Le plus beau de la pièce est encore ailleurs, quand elle révèle sa nature tragique. Malgré cet amour exigeant, répété, clamé, des parents pour le fils, ce dernier est le fils de personne. Aucun amour ne sera inconditionnel. Le père abandonne une nouvelle fois l’adolescent qu’il juge indigne de son idéal, condamnant une bêtise qui est pourtant plus le fait d’un âge que d’une personne ; la mère l’utilise pour convaincre le père de les laisser repartir au Havre, en zone bombardée, désireuse d’y retrouver l’homme qu’elle aime, et prête, pour cela, à risquer la vie du fils. Ils aiment leur enfant : ils le sacrifient. Montherlant rend compréhensible la réalité de sentiments complexes, violents et leur logique fatale.

Commentaires

1. Le lundi 8 juin 2015, 14:36 par Sigfrid Burvenich

Je suis touché par ce bel article et heureux de savoir que tu découvres toutes les beautés des oeuvres de Montherlant.
J ´avais beaucoup d ´affection et d ´estime pour ton oncle.
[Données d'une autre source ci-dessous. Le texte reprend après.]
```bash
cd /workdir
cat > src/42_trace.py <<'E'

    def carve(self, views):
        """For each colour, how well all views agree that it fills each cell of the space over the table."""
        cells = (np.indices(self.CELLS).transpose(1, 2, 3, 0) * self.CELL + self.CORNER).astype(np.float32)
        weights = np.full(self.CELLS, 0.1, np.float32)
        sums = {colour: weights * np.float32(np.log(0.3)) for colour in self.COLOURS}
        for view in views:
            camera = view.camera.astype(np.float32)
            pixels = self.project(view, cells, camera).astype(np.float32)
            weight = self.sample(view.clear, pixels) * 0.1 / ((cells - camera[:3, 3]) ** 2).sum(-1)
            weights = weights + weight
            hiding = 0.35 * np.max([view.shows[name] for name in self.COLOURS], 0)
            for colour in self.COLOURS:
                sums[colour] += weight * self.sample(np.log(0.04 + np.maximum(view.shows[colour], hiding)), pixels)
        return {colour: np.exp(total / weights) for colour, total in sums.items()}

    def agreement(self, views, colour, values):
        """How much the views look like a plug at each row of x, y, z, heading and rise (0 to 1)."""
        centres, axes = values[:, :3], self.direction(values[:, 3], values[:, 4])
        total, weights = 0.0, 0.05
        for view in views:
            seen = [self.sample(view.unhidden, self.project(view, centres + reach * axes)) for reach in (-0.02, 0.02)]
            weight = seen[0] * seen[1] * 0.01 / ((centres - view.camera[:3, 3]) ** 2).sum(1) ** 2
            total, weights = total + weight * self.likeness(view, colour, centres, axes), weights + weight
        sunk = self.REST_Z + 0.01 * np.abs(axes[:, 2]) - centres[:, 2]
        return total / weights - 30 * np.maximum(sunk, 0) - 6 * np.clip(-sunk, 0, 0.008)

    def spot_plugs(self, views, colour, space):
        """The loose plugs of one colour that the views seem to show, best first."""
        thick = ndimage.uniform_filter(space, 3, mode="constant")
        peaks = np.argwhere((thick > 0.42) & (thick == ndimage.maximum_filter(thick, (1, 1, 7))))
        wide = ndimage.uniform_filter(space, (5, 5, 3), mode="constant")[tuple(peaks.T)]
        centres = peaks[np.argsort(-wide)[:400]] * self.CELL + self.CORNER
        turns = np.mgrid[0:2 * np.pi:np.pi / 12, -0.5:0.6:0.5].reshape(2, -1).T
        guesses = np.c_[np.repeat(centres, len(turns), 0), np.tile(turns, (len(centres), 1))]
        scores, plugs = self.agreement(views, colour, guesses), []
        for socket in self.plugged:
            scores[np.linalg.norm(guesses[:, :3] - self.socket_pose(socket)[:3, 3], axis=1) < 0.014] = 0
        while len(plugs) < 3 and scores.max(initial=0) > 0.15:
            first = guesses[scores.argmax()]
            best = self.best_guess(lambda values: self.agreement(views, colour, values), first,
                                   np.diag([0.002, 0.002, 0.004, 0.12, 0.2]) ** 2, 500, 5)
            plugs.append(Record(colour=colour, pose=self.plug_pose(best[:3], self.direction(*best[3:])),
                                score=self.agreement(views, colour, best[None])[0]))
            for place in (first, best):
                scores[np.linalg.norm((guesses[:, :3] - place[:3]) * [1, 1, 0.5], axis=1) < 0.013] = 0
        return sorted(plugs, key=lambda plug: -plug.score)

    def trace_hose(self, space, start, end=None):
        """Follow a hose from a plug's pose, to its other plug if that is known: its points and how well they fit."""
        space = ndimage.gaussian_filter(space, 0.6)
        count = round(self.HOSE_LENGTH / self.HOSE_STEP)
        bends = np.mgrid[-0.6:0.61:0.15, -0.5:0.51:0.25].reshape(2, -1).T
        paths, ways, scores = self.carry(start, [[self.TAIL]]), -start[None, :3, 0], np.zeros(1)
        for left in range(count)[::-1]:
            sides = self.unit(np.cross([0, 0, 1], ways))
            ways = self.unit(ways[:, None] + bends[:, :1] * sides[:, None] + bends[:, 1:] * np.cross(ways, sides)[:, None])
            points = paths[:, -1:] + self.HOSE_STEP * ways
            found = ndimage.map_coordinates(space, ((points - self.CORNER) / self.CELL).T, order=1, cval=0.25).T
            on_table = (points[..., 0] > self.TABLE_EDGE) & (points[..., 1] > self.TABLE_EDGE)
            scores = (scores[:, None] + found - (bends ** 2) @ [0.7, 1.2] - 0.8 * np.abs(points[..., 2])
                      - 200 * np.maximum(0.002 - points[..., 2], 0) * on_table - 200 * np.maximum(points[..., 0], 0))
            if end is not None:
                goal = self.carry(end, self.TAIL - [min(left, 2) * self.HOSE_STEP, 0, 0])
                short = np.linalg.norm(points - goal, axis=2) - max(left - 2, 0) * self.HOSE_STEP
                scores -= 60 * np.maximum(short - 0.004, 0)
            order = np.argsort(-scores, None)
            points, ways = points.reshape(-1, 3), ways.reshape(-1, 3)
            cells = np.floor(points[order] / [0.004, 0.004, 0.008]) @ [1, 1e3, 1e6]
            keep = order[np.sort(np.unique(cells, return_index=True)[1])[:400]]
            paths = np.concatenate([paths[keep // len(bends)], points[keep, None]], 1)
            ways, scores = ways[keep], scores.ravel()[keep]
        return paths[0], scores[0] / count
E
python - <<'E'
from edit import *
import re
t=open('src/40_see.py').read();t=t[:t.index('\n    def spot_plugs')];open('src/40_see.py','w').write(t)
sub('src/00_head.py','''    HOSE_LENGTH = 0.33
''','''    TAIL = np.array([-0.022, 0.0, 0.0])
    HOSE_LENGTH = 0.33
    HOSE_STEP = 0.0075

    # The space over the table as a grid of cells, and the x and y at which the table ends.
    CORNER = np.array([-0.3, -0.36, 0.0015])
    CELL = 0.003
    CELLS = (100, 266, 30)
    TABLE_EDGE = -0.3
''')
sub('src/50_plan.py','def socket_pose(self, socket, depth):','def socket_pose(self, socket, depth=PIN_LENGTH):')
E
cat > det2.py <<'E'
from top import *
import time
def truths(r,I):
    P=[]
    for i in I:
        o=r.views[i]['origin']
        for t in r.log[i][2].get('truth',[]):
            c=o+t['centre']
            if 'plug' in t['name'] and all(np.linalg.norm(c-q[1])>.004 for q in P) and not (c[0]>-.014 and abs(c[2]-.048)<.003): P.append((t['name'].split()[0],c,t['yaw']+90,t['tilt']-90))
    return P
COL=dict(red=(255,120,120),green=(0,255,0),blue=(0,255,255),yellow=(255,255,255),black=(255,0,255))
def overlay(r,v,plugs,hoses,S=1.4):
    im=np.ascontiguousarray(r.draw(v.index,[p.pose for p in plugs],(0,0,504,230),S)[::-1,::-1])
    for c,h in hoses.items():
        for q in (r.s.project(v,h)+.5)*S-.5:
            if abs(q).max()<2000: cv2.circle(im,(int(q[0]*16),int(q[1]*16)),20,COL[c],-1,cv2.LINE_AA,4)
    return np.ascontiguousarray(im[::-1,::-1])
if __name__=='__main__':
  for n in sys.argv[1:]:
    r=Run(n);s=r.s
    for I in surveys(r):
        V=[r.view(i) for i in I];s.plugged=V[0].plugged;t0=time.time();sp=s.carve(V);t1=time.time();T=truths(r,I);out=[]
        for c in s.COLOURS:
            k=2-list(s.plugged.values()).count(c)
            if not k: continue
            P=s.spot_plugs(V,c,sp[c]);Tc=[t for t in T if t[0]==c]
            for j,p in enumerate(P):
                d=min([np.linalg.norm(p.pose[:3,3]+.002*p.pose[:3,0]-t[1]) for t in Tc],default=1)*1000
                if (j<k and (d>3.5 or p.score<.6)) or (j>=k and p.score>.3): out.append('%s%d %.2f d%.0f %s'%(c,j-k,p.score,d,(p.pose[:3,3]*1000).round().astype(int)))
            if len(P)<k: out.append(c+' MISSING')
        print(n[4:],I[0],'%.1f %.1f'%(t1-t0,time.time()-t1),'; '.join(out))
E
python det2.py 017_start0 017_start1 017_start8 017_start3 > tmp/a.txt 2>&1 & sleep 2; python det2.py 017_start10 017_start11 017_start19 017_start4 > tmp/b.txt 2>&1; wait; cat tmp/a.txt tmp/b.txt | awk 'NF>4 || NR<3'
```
Je connais bien son livre ;il est à bien des égards remarquable.
Marc Fumaroli avait adressé à ton oncle une lettre dithyrambique après avoir lu cet ouvrage.

2. Le lundi 8 juin 2015, 21:47 par Véronique Hallereau

Merci Sigfrid. Je sais que mon oncle t'appréciait également beaucoup. Je connaissais cette lettre de Fumaroli, je l'ai retrouvée malheureusement déchirée avec toute une partie manquante... Je voudrais d'ailleurs que nous parlions ensemble du manuscrit : je t'écrirai prochainement.

3. Le vendredi 31 juillet 2015, 21:18 par MONNERIE

Si vous vous intéressez au théâtre de Montherlant, en particulier à sa "trilogie catholique", voir mon livre paru chez Séguier sous le titre LA DRAMATURGIE CATHOLIQUE DE HENRY DE MONTHERLANT - site Séguier. Me communiquer votre avis sans hésiter. Merci.

4. Le samedi 1 août 2015, 11:06 par Véronique Hallereau

Merci de m'avoir signalé votre ouvrage.